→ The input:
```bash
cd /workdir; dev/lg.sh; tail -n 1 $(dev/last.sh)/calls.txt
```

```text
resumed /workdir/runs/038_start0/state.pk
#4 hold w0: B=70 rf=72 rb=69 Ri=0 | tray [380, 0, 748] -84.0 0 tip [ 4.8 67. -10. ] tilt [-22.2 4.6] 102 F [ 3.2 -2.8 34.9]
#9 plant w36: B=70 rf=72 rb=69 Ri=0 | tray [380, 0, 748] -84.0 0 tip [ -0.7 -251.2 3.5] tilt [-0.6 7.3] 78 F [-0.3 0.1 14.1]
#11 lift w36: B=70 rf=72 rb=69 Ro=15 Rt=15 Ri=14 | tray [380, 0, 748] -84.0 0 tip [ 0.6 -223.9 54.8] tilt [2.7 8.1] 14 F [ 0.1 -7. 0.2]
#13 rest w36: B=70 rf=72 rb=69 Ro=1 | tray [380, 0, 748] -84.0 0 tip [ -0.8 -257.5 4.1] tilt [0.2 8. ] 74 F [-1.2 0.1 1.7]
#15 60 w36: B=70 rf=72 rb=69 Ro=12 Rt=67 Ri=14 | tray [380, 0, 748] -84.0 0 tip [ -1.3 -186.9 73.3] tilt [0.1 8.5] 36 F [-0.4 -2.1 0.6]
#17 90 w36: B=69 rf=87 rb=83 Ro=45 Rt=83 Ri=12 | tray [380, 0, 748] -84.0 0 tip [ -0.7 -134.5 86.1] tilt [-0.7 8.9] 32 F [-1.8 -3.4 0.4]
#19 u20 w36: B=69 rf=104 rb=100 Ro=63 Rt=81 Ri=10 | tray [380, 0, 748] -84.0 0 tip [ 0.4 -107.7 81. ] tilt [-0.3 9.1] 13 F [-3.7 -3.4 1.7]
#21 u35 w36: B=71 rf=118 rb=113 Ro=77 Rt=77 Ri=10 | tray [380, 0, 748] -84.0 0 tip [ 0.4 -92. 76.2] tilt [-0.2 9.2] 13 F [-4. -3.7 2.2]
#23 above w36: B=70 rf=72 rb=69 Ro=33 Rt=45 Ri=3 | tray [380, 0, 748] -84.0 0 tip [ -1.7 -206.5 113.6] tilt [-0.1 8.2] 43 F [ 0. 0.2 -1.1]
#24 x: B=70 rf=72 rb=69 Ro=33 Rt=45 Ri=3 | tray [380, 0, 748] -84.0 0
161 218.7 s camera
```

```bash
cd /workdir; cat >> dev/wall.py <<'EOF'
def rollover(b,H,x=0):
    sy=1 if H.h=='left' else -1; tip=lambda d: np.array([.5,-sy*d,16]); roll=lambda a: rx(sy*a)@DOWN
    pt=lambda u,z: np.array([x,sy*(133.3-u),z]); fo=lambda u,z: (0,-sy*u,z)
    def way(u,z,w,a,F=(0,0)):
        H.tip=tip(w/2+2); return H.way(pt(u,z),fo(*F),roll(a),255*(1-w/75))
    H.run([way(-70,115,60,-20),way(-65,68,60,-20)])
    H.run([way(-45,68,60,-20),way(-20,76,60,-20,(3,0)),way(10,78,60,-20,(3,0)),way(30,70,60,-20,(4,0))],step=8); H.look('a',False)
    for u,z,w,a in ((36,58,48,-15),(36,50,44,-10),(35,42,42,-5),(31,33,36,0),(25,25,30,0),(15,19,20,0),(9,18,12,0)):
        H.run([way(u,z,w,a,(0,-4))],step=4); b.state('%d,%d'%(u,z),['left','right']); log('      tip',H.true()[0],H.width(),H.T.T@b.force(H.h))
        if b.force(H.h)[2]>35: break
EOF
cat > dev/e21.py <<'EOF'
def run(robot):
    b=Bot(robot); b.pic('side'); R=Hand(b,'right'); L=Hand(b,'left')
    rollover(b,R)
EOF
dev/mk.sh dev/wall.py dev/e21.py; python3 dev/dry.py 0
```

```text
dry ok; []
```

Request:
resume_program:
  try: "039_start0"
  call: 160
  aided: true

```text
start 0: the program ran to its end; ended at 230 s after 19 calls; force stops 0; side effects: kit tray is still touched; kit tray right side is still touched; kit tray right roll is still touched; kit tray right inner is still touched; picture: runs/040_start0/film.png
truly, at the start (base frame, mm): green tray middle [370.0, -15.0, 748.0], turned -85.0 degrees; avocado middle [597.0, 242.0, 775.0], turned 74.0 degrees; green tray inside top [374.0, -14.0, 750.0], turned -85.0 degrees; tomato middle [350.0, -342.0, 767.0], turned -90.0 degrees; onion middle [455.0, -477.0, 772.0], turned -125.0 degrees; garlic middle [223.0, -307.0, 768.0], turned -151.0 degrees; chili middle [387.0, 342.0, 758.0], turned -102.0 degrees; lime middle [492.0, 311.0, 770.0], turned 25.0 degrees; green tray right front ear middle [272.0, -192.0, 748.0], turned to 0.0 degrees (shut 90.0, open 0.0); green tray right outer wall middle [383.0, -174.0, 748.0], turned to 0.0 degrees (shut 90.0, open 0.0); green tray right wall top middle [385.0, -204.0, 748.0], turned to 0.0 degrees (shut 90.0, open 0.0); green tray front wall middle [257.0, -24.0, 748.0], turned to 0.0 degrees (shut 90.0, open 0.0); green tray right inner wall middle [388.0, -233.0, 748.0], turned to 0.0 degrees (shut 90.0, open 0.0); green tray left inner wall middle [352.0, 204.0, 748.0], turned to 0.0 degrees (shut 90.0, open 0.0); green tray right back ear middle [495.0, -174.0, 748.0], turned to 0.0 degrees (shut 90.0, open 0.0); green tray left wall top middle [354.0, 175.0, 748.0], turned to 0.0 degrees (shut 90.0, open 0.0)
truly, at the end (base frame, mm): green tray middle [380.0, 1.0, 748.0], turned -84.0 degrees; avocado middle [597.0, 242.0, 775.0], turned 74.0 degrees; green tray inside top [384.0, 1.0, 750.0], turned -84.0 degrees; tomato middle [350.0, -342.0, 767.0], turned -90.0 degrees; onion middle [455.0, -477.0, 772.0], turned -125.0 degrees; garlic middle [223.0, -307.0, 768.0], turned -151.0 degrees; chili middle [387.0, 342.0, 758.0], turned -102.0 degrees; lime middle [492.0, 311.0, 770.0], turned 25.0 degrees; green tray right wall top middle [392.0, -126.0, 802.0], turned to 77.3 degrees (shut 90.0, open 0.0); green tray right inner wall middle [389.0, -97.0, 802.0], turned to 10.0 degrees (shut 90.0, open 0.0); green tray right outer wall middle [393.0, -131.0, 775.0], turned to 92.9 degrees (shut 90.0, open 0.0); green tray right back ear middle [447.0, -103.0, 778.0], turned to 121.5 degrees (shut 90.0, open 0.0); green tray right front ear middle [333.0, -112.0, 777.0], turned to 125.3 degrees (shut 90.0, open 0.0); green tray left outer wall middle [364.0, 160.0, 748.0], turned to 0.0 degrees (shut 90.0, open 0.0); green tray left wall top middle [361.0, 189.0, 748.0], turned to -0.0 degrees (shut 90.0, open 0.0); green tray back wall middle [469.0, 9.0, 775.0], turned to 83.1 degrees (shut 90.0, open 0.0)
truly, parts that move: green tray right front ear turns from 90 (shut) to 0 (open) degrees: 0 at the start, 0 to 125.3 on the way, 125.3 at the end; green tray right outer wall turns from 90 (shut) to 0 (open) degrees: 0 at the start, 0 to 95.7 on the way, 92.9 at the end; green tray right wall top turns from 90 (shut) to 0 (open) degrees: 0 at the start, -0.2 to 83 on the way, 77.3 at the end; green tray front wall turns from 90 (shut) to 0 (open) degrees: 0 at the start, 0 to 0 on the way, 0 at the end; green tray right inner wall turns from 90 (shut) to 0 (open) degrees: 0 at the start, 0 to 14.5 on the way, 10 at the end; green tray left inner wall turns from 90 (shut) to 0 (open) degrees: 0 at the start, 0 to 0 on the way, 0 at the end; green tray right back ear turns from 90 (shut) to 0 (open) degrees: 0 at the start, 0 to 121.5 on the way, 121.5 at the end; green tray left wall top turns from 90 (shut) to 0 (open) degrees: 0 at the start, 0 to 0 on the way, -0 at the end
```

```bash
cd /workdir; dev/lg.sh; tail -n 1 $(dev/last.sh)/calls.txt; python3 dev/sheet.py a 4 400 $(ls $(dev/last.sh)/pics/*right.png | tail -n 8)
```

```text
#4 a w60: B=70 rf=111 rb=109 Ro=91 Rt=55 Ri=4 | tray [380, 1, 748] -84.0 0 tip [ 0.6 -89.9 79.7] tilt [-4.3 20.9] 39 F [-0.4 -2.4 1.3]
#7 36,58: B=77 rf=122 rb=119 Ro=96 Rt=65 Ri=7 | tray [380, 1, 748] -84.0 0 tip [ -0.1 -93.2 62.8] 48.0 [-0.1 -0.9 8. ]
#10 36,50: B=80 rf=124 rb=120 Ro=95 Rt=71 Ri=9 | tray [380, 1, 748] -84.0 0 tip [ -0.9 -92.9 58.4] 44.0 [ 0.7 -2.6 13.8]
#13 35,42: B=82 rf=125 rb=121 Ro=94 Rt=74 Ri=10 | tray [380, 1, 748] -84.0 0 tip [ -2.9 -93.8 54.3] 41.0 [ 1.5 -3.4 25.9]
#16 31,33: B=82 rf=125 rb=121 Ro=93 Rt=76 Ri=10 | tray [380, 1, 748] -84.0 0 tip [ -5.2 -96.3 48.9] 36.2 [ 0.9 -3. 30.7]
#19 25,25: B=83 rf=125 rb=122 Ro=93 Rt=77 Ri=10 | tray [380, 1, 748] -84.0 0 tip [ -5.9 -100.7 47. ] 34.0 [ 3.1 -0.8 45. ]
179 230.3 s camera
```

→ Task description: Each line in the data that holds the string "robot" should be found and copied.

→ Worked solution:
def run(robot):
    b=Bot(robot); b.pic('side'); R=Hand(b,'right'); L=Hand(b,'left')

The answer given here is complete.